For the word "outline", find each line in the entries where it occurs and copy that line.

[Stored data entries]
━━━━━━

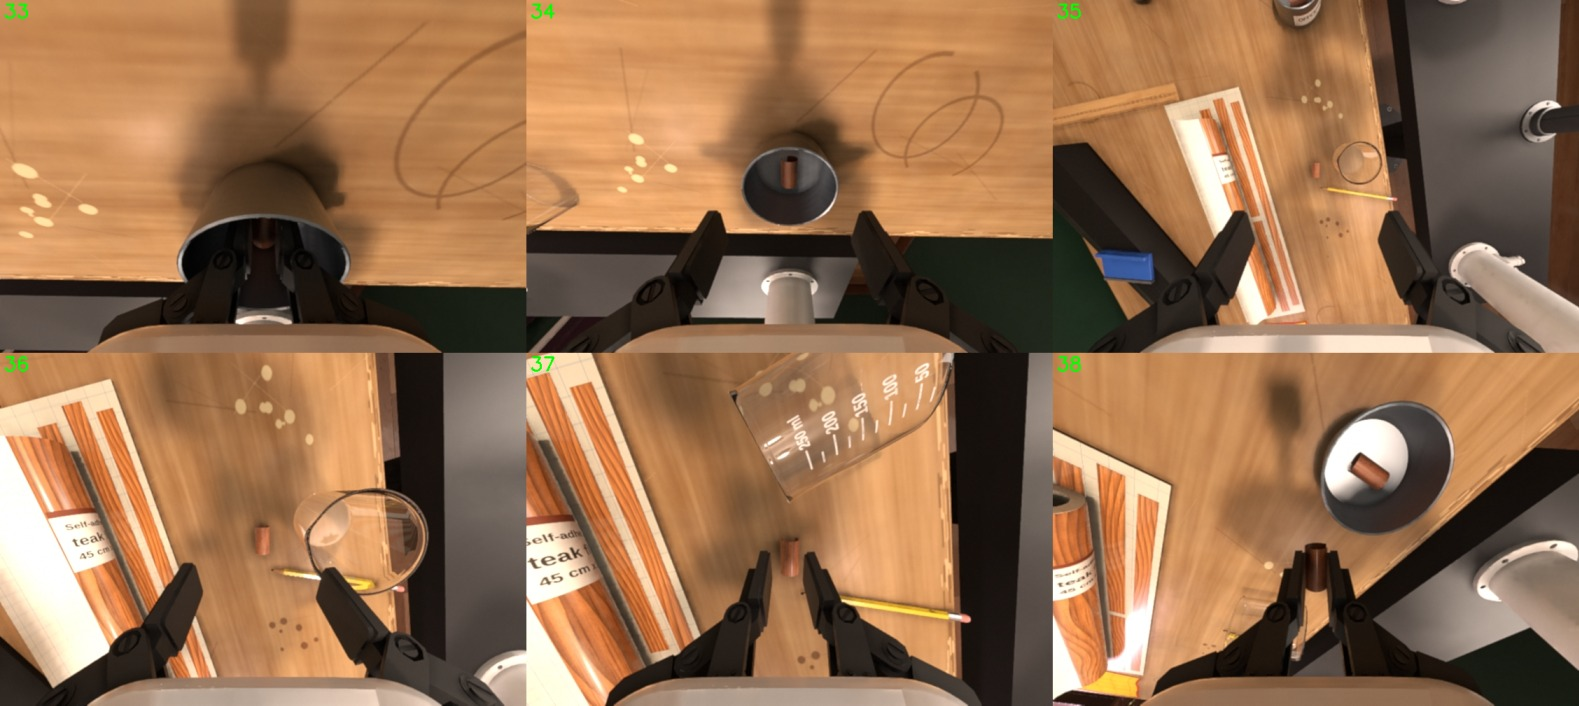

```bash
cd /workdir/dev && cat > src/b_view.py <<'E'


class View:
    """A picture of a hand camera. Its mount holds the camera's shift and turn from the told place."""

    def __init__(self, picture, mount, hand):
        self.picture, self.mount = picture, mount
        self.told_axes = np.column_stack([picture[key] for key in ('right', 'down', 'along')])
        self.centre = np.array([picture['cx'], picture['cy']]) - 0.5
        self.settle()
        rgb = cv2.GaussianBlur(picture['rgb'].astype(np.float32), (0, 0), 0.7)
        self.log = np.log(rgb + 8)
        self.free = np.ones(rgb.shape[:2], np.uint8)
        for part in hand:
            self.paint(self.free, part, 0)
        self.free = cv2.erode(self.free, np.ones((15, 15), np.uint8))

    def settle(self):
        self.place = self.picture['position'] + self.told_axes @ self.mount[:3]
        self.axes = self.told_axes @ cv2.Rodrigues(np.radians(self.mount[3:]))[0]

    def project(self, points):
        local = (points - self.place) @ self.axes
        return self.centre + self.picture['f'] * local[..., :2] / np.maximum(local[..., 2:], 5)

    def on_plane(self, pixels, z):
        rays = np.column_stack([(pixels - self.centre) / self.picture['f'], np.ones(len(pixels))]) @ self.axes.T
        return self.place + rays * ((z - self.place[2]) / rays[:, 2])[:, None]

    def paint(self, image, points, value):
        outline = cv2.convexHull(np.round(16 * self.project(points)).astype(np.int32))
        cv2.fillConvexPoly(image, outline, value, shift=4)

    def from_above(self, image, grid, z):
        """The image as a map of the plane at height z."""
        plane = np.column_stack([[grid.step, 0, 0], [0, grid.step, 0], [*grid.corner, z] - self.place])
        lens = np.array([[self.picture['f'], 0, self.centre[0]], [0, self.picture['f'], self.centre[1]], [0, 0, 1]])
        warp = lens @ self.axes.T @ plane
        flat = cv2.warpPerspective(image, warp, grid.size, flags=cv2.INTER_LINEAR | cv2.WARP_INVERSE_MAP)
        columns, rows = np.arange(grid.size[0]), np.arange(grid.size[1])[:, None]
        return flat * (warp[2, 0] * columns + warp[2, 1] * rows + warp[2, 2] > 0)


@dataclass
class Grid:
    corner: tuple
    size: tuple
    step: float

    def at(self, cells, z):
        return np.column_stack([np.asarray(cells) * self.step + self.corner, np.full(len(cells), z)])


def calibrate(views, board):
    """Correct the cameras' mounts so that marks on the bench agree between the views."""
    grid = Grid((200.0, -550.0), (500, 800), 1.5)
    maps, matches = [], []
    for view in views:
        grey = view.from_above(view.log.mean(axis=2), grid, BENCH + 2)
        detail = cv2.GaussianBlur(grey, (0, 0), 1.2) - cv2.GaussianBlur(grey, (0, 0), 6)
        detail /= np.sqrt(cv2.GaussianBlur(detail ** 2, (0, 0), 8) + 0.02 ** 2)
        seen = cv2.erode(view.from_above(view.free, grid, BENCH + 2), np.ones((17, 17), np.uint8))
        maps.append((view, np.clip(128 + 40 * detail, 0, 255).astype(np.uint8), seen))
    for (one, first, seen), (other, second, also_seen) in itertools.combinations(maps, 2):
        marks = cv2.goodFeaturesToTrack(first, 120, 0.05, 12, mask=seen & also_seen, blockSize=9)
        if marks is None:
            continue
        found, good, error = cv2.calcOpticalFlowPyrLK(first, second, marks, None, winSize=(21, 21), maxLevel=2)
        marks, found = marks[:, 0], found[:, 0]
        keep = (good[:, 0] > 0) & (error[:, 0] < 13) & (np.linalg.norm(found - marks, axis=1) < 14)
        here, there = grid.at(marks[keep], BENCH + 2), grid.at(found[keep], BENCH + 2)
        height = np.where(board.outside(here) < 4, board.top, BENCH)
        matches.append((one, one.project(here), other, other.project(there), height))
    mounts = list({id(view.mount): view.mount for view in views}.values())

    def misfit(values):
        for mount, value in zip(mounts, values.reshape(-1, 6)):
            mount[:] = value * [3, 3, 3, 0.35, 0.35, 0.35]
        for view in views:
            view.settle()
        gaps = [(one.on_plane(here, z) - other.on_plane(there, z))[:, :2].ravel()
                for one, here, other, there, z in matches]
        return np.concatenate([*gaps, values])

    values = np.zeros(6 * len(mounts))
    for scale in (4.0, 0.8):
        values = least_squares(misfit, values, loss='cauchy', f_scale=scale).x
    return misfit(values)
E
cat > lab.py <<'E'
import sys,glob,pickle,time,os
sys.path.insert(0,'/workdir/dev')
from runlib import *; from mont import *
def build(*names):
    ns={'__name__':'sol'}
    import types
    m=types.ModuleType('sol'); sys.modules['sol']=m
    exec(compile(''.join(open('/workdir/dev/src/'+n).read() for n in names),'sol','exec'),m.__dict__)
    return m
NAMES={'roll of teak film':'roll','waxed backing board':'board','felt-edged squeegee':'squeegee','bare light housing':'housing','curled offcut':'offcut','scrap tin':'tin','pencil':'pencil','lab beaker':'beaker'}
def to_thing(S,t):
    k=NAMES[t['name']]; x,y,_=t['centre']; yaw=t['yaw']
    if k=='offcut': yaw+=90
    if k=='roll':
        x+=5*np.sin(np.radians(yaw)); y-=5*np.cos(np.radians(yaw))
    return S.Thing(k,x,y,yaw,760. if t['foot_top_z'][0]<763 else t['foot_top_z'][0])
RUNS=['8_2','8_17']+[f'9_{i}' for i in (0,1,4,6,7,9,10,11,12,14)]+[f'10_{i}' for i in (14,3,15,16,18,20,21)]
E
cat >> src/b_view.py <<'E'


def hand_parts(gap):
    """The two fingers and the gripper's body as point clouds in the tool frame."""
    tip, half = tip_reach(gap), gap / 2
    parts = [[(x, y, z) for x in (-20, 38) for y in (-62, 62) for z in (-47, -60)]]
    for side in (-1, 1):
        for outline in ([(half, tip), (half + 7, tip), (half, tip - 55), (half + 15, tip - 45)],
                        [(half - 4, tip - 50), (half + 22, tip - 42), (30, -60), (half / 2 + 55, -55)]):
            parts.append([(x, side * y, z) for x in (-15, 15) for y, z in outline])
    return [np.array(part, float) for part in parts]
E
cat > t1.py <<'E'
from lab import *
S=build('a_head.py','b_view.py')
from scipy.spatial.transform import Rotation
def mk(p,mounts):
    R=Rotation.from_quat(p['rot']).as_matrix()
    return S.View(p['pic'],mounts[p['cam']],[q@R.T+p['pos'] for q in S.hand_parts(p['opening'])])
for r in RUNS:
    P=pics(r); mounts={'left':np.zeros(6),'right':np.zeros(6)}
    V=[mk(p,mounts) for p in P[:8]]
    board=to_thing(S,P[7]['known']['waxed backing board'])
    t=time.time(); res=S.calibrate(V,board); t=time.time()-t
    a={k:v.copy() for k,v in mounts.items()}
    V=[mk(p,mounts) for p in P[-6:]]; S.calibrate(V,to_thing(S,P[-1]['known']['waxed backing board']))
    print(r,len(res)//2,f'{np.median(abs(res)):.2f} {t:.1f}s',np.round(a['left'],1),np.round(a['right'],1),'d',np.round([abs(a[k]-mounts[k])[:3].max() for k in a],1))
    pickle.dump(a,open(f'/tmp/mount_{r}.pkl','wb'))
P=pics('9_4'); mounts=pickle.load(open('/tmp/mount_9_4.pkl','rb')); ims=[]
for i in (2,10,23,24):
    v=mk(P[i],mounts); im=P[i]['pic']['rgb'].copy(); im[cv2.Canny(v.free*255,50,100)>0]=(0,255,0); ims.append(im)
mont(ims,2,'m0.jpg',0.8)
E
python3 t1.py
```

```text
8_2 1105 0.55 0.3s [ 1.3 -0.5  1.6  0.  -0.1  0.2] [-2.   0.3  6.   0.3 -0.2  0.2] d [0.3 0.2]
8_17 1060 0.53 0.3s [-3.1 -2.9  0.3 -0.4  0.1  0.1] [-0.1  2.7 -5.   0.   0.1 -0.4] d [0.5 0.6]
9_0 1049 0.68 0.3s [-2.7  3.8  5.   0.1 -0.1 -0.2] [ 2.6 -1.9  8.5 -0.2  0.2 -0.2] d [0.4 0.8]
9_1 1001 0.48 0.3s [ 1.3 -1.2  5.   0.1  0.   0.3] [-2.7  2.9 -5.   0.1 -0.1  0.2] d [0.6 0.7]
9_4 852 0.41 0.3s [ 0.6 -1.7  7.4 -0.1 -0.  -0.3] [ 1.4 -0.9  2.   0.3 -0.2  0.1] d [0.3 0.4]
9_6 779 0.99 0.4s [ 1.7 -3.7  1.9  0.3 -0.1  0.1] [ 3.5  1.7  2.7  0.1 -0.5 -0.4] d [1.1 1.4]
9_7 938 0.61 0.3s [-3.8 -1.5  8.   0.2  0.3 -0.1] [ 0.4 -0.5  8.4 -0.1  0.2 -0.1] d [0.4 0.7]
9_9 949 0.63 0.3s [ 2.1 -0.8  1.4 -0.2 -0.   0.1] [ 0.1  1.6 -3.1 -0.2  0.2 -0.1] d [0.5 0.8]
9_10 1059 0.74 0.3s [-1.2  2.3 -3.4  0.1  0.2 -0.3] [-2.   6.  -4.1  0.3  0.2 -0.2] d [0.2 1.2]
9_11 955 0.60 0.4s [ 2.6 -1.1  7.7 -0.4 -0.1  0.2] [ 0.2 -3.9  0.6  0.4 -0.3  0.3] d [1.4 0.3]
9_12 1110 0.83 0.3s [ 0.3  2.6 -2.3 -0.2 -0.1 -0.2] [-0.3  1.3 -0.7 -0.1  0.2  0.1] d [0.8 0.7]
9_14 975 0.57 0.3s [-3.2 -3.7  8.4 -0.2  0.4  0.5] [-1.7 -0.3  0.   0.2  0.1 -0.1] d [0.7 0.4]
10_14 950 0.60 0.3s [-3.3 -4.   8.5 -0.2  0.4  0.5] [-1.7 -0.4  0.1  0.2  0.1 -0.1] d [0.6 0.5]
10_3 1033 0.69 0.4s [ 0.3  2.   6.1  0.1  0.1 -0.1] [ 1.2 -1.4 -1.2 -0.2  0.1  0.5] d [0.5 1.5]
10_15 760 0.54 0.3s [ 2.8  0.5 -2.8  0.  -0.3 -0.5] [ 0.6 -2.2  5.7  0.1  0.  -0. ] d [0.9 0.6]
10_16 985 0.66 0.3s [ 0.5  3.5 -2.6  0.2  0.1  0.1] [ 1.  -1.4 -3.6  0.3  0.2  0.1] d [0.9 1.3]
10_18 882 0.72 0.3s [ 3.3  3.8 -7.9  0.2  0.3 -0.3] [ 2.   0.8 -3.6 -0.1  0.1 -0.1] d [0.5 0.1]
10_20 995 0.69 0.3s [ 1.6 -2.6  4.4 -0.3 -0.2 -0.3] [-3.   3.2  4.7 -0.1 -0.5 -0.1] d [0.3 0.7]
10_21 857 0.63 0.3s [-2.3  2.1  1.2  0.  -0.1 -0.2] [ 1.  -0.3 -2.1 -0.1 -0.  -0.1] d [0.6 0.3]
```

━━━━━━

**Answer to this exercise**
        outline = cv2.convexHull(np.round(16 * self.project(points)).astype(np.int32))
        cv2.fillConvexPoly(image, outline, value, shift=4)
        for outline in ([(half, tip), (half + 7, tip), (half, tip - 55), (half + 15, tip - 45)],
            parts.append([(x, side * y, z) for x in (-15, 15) for y, z in outline])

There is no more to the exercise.